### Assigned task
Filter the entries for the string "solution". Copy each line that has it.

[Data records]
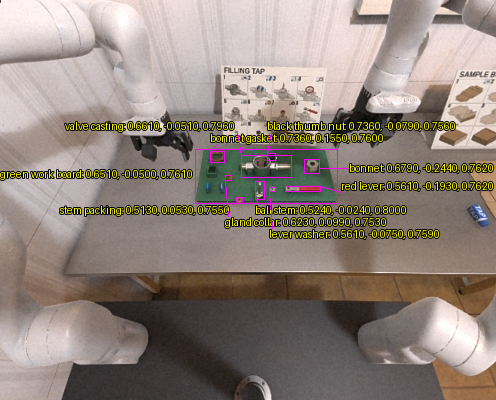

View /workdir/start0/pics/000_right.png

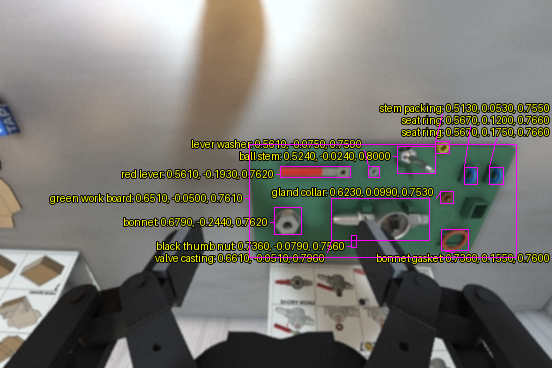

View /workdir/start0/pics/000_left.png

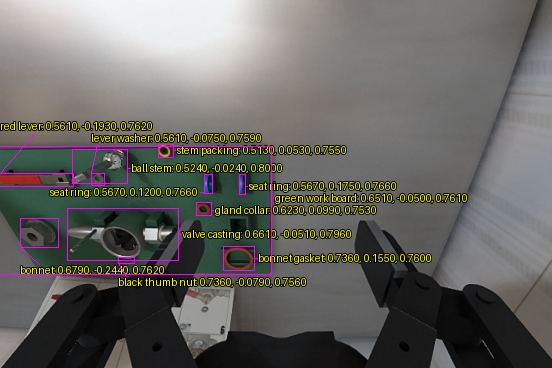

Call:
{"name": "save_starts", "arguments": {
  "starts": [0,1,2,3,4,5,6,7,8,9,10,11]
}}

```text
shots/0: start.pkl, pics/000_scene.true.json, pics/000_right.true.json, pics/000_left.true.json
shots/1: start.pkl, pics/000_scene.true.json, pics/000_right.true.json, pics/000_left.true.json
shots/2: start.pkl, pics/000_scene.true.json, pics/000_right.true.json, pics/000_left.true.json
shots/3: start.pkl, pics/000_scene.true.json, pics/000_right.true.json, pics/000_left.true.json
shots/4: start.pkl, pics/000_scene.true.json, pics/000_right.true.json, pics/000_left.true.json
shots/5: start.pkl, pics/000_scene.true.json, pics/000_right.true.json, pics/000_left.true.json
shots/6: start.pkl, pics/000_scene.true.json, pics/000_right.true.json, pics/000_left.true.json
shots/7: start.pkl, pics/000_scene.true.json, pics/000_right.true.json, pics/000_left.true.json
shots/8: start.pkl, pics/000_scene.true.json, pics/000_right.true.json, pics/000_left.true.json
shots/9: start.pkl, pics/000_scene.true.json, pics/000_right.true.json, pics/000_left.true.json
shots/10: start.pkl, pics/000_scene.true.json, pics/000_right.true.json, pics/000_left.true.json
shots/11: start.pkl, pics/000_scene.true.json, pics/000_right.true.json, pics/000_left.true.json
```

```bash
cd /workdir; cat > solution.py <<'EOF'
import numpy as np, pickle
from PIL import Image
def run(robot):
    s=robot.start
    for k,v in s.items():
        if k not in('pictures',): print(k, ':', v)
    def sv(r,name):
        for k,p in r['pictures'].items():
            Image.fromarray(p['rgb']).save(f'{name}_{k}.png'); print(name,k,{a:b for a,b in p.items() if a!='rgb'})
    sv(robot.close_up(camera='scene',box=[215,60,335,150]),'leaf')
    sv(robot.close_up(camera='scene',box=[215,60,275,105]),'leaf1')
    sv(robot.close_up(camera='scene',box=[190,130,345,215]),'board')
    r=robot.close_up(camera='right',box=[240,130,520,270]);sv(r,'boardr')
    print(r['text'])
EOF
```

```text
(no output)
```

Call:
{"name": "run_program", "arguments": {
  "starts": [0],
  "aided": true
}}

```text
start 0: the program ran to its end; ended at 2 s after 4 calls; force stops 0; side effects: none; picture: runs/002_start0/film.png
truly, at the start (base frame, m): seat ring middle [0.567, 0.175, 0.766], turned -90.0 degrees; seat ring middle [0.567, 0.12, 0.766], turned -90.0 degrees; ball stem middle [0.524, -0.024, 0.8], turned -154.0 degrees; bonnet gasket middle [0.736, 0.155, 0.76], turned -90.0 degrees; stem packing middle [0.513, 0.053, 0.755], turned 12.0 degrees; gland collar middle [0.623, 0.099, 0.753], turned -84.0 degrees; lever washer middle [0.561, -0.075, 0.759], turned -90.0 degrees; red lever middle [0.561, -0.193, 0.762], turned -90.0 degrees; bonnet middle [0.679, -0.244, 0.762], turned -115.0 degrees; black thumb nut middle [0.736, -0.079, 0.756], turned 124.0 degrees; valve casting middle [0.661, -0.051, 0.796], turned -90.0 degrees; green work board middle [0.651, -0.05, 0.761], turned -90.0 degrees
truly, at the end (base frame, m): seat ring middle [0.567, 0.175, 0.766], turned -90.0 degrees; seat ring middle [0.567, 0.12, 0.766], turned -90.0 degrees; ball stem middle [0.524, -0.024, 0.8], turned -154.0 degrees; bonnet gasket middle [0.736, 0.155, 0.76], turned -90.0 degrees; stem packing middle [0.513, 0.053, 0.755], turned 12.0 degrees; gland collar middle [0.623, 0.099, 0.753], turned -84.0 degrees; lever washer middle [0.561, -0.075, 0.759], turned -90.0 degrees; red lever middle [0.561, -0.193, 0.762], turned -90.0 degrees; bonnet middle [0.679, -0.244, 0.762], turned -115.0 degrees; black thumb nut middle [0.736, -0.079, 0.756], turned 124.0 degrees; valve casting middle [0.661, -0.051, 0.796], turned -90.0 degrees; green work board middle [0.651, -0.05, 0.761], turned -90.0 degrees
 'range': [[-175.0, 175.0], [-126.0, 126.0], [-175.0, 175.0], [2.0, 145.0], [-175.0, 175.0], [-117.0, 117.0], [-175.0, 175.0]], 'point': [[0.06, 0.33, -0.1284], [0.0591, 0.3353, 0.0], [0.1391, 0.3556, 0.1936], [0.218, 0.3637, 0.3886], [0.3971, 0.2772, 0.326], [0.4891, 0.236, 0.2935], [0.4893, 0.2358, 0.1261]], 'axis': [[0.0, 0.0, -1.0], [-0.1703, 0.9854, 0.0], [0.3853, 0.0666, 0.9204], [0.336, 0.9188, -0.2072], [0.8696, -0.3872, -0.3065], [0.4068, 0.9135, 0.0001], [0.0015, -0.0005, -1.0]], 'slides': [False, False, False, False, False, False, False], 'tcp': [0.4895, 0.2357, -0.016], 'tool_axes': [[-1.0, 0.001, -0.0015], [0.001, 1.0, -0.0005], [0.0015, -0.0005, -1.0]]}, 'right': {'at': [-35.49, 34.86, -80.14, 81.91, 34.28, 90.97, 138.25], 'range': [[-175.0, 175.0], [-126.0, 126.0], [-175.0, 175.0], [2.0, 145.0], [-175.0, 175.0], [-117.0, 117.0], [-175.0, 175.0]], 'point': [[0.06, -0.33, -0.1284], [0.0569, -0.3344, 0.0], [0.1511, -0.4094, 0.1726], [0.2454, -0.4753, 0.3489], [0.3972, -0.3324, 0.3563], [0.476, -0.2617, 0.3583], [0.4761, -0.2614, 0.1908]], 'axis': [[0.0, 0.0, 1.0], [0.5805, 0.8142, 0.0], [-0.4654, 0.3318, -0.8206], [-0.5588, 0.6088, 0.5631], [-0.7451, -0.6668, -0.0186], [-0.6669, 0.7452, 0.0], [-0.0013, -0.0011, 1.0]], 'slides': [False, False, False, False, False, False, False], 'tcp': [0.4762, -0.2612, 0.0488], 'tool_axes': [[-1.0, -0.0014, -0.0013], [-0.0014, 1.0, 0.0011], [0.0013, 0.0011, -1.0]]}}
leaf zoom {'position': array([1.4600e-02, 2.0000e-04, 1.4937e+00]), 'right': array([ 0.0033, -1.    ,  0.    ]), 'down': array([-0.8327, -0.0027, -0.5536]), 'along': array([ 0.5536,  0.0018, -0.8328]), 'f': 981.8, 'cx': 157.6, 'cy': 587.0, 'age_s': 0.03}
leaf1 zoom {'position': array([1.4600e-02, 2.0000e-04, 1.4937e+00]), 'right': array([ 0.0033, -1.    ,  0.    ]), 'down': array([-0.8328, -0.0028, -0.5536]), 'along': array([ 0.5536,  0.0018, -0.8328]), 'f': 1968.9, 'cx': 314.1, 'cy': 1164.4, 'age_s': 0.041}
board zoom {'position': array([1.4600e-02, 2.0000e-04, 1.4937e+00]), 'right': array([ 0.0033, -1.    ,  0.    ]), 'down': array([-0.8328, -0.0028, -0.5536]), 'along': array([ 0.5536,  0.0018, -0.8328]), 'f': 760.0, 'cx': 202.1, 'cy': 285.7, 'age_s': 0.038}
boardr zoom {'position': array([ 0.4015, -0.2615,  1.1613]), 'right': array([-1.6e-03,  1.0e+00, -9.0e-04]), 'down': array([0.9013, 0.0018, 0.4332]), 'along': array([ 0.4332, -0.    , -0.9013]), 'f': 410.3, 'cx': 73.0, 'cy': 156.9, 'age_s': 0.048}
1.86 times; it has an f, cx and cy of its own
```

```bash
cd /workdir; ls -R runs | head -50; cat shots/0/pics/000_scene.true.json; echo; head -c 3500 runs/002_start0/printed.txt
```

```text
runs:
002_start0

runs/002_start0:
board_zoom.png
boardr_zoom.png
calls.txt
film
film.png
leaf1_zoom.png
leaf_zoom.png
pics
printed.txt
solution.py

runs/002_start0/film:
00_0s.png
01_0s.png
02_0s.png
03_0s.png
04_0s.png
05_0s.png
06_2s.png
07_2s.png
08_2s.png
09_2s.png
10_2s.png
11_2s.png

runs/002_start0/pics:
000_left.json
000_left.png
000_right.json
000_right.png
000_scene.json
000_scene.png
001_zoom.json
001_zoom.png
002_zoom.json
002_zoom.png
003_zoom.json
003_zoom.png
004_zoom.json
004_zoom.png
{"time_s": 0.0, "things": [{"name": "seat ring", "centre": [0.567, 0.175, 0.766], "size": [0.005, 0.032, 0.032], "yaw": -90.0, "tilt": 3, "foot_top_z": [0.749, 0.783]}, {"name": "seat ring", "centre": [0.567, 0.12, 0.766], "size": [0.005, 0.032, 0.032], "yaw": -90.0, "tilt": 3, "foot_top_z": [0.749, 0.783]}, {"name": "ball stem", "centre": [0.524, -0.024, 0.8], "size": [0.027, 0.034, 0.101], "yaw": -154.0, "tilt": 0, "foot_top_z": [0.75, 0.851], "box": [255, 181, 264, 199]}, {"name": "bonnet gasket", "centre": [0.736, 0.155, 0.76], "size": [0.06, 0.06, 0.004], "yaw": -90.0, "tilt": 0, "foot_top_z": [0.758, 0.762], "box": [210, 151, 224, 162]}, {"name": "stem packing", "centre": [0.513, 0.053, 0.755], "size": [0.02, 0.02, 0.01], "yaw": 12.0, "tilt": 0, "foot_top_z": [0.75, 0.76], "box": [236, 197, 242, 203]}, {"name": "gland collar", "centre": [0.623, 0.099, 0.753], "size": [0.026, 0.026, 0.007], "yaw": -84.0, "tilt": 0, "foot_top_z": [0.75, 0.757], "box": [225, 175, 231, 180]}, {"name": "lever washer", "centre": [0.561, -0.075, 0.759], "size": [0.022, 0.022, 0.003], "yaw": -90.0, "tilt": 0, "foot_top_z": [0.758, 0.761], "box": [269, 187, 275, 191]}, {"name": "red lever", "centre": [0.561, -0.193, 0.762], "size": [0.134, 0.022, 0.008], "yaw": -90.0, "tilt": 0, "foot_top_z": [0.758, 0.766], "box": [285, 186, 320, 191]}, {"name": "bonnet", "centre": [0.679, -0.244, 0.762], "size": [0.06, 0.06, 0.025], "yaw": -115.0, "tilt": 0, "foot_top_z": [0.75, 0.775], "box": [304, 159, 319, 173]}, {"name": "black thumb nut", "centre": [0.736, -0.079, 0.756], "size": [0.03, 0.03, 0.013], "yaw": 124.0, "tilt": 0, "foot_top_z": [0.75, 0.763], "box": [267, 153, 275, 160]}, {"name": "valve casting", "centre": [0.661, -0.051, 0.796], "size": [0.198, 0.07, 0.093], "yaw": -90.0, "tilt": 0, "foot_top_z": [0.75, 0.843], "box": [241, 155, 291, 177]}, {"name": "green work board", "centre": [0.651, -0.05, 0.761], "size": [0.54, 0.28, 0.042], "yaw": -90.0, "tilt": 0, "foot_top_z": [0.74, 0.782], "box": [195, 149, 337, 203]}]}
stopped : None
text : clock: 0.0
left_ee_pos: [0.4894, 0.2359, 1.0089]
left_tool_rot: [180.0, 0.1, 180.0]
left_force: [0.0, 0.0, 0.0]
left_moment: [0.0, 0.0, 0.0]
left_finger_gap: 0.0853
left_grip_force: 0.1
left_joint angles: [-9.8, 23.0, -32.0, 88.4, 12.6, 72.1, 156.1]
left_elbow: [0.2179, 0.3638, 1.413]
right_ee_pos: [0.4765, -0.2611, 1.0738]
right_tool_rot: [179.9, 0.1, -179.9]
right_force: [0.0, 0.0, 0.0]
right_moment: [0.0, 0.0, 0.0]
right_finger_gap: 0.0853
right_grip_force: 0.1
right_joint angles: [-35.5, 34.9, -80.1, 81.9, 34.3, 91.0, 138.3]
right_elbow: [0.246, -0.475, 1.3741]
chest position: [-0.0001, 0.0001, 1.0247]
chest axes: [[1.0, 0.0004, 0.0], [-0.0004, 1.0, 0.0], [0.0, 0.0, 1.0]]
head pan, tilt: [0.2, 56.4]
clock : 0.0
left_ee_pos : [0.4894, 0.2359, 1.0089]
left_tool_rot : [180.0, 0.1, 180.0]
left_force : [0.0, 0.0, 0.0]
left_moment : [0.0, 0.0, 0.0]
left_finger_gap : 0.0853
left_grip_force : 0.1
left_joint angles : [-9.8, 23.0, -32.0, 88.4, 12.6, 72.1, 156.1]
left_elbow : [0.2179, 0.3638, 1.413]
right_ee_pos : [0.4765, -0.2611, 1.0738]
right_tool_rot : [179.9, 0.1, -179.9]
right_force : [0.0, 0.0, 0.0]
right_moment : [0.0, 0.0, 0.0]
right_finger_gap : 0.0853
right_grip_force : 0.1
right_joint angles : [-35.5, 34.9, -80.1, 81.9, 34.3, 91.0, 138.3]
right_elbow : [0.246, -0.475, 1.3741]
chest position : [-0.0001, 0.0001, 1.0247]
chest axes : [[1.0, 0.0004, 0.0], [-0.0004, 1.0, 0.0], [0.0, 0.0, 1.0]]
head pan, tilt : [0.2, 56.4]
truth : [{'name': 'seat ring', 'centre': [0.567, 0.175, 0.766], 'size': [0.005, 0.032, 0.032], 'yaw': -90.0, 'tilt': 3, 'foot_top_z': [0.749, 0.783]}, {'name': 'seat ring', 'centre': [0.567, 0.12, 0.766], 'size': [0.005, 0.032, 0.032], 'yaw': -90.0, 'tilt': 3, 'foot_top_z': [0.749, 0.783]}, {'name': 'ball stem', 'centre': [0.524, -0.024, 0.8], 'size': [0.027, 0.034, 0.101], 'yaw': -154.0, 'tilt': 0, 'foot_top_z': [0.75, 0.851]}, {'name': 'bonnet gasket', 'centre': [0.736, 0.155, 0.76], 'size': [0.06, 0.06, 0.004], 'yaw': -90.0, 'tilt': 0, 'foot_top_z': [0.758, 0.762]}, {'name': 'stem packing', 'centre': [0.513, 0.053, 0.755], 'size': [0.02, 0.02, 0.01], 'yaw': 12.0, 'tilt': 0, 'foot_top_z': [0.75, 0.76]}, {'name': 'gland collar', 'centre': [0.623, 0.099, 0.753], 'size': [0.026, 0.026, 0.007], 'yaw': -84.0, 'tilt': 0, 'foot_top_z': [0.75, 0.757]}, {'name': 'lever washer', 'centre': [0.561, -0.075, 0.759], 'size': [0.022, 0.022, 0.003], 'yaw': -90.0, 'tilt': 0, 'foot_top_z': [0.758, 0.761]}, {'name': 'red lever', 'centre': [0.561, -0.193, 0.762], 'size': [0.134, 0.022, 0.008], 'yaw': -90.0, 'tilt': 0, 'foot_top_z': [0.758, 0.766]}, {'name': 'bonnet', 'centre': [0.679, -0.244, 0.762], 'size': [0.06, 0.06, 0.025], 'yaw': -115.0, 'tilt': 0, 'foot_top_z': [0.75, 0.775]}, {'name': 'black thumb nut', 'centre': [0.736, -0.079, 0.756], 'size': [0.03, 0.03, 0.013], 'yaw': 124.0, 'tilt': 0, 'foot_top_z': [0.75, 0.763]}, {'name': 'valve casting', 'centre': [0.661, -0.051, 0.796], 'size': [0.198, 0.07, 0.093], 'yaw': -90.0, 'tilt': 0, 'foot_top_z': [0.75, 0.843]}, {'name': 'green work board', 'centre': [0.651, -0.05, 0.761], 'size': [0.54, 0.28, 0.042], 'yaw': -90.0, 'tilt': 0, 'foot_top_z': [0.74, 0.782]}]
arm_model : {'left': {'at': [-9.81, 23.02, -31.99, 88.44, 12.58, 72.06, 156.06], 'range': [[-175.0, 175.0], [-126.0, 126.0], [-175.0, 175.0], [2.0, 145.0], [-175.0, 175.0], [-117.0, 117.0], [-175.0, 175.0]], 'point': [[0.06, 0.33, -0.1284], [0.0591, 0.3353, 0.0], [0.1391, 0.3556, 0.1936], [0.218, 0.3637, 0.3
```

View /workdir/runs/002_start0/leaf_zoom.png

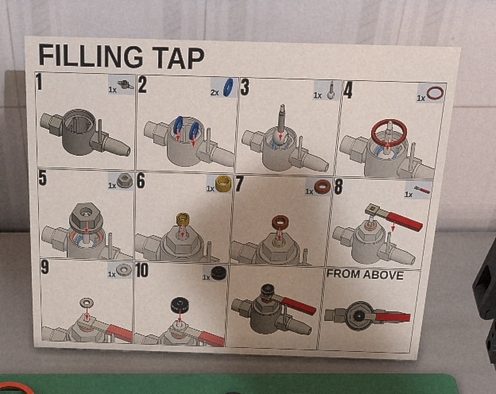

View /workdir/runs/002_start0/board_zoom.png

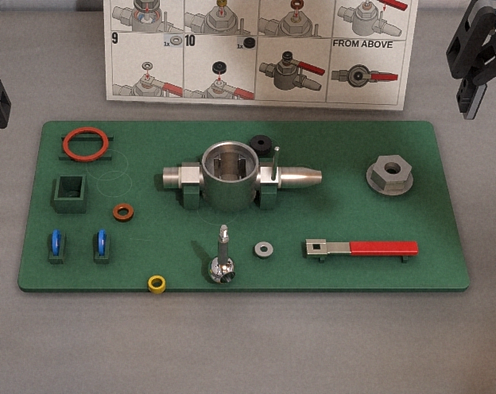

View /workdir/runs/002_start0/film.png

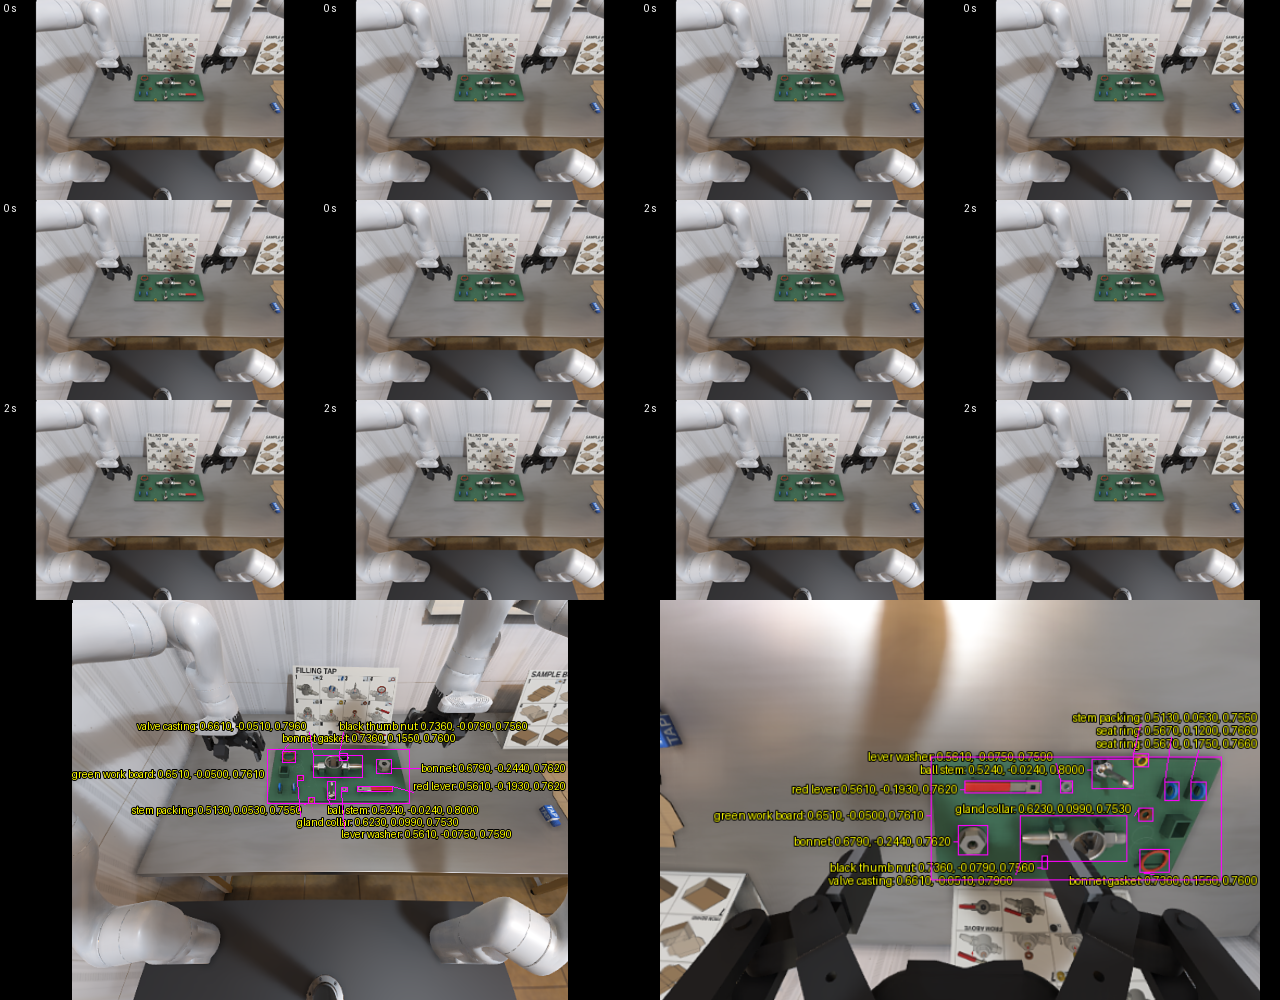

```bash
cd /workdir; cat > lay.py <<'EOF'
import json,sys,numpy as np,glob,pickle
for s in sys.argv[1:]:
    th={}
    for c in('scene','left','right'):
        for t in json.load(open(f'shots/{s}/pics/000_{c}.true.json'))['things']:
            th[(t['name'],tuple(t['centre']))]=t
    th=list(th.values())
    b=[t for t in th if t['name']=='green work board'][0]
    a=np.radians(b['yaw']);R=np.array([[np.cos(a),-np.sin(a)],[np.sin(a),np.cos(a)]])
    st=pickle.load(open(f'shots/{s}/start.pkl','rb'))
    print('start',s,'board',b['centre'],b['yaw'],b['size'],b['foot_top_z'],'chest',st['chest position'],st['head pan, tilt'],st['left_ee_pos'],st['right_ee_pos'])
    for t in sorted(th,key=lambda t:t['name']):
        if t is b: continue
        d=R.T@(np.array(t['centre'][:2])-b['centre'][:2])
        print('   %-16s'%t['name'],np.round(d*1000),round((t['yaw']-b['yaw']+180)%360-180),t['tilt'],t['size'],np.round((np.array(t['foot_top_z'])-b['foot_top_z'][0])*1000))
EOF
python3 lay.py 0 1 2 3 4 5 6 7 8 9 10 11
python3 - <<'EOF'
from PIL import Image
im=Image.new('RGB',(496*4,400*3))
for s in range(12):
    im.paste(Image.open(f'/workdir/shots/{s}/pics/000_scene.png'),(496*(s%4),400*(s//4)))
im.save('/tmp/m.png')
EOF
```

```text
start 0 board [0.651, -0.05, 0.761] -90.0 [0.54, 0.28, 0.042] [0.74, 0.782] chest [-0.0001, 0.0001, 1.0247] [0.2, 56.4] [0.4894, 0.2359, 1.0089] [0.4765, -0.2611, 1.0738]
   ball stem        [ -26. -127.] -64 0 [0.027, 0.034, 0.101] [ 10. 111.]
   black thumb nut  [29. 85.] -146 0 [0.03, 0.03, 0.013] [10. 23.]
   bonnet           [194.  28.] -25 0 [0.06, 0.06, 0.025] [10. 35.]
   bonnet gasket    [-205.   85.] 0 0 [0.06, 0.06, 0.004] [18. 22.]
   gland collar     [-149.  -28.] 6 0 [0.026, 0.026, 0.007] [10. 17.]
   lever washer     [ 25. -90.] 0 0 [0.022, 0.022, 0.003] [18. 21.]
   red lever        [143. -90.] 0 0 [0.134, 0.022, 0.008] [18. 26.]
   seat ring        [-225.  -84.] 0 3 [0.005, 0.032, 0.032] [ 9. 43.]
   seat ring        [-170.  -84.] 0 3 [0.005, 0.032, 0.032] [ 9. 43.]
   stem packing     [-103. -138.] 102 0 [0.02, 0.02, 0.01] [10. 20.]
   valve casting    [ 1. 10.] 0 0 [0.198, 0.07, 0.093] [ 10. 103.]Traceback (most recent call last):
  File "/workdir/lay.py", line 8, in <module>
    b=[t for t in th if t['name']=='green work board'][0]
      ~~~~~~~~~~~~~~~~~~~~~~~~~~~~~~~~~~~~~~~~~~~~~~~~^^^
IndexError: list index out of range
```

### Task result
cd /workdir; cat > solution.py <<'EOF'
solution.py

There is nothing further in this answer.